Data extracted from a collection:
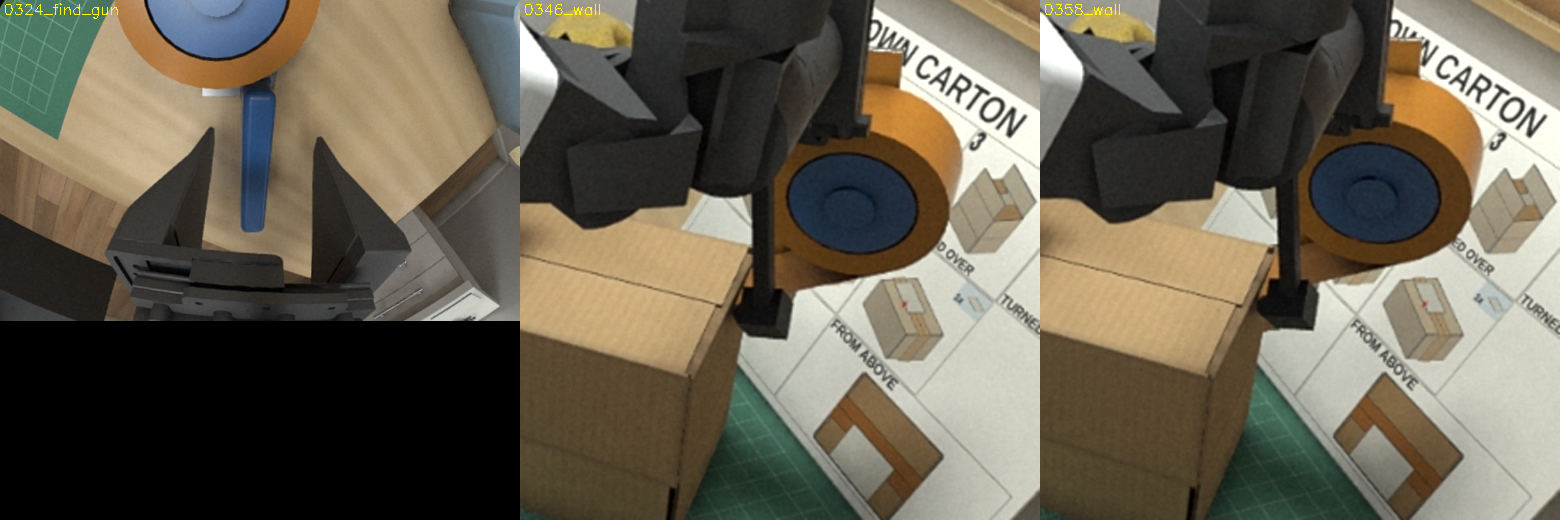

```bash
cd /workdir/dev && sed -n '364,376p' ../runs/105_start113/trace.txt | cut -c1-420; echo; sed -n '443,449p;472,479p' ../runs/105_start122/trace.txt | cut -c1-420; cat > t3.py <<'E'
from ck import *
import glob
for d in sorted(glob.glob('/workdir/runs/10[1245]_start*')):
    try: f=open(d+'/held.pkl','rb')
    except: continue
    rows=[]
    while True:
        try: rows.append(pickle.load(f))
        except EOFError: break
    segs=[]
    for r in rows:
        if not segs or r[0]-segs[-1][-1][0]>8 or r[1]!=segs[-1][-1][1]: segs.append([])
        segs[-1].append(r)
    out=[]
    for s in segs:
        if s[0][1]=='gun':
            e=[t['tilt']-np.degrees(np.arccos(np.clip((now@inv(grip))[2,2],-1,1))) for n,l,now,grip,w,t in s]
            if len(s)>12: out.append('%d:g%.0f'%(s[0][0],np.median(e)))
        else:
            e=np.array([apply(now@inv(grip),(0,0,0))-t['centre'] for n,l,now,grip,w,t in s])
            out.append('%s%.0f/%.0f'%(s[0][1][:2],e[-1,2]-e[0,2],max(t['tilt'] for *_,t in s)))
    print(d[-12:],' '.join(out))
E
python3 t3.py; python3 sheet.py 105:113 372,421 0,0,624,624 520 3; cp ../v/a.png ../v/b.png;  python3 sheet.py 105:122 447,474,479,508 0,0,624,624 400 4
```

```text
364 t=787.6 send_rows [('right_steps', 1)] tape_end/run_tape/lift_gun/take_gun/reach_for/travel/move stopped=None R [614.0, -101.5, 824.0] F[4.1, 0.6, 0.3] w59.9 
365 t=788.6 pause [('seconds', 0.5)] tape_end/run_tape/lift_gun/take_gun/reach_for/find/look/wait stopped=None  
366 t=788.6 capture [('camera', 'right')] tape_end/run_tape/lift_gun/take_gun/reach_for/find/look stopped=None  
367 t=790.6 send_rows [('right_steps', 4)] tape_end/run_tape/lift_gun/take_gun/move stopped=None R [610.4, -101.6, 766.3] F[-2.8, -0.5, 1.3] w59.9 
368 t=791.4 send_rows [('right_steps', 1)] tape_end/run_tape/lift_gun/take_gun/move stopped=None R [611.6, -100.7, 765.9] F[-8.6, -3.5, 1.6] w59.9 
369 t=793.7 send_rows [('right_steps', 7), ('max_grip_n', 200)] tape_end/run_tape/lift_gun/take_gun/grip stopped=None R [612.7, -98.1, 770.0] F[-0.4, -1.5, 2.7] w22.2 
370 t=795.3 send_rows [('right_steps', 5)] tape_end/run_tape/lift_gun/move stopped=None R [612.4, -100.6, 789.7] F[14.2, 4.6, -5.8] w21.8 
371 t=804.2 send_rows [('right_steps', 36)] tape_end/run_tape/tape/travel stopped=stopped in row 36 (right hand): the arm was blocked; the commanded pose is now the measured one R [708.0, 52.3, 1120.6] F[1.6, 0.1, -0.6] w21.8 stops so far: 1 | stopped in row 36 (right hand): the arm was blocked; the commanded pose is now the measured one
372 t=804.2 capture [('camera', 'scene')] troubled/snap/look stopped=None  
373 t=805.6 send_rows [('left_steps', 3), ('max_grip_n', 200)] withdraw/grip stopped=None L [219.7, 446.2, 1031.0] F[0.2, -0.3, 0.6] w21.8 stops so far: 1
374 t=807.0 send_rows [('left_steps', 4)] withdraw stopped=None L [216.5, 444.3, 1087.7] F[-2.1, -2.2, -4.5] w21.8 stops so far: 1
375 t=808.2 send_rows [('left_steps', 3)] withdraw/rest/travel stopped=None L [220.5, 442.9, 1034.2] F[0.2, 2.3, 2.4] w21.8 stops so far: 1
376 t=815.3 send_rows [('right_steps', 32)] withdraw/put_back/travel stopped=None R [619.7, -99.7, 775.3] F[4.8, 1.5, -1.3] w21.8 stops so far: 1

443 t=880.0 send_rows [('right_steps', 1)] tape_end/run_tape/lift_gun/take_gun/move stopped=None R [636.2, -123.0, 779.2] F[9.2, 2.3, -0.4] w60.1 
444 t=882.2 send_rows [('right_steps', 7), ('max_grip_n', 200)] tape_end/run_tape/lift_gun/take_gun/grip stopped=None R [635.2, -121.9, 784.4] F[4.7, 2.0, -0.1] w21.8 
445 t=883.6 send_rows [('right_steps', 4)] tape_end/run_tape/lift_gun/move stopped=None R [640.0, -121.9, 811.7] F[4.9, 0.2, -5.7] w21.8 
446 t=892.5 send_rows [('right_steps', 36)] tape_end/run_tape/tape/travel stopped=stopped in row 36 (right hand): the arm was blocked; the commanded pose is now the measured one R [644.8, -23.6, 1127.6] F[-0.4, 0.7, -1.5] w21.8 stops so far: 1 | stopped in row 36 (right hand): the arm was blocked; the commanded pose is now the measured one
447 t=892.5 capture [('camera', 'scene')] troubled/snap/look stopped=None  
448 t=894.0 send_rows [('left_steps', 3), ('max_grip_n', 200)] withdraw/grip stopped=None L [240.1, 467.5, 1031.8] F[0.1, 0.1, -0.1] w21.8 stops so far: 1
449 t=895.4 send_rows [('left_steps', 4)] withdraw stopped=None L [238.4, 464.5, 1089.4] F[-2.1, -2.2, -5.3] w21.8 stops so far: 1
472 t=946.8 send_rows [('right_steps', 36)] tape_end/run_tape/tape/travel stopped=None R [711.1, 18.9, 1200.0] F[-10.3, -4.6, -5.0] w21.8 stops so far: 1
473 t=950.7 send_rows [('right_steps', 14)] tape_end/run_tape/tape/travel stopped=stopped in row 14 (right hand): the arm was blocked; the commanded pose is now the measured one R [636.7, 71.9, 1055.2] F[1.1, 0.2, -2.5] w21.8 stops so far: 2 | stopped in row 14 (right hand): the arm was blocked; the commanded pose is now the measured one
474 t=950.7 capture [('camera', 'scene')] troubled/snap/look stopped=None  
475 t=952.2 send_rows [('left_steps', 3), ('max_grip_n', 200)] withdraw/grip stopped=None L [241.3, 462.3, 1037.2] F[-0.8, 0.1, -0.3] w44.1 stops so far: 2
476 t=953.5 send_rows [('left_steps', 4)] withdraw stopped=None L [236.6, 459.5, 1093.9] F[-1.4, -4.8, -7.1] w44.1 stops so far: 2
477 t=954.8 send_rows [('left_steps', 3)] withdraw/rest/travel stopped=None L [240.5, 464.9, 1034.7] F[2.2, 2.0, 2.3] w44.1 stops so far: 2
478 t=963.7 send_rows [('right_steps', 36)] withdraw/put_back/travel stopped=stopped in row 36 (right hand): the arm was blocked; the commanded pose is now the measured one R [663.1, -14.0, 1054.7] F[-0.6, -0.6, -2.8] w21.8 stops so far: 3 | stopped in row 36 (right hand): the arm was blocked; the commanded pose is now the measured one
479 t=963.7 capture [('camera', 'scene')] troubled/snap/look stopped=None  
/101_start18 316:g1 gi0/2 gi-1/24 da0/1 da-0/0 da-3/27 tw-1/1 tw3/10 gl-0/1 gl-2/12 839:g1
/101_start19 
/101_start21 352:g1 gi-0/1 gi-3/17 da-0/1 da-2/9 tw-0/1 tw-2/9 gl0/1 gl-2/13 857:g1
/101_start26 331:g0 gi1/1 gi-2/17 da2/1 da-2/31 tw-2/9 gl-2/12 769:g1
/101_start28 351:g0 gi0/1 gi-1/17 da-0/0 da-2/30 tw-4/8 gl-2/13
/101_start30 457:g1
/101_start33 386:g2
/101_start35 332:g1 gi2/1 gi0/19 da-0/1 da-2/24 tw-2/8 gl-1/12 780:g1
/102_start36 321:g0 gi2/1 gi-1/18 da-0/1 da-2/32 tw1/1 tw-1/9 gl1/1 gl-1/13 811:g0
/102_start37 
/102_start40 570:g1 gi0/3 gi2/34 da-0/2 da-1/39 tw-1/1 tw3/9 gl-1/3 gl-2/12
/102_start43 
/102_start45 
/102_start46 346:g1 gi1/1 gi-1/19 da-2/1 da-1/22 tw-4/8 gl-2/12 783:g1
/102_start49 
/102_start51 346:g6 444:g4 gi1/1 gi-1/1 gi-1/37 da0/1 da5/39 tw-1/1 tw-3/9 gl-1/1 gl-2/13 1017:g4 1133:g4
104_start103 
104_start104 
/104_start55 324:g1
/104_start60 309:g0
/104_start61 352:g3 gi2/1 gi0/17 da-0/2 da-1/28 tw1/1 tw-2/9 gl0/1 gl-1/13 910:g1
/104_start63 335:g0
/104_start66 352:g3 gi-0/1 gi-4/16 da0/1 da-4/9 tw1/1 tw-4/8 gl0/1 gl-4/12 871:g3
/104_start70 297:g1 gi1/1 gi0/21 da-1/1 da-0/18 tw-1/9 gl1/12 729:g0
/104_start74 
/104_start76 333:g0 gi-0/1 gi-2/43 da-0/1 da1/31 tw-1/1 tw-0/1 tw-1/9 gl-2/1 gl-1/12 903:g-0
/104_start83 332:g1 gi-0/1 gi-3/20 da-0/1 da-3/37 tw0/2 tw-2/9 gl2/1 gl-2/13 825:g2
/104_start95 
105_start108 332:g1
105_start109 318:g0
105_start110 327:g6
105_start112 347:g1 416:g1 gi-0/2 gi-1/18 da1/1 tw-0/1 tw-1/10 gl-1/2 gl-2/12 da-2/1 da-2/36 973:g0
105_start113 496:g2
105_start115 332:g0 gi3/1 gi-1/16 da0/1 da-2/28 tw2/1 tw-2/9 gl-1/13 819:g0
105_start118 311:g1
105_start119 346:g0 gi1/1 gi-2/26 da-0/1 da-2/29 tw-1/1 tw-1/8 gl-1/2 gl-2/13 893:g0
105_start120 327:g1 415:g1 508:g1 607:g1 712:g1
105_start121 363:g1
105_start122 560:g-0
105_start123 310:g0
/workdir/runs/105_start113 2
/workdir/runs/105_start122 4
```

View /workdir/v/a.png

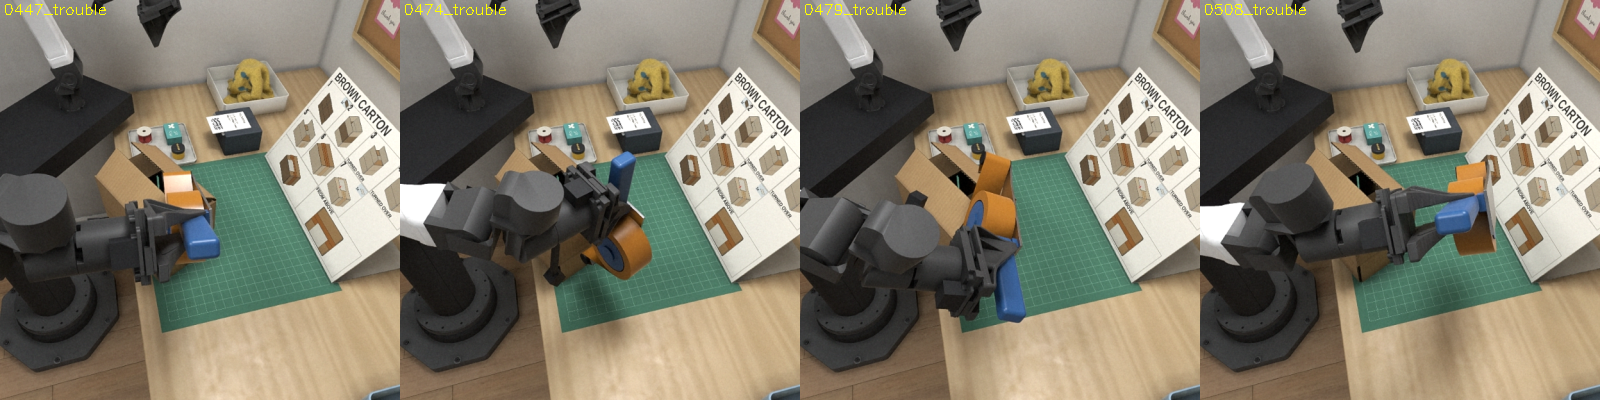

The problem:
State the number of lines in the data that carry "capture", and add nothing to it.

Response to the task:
5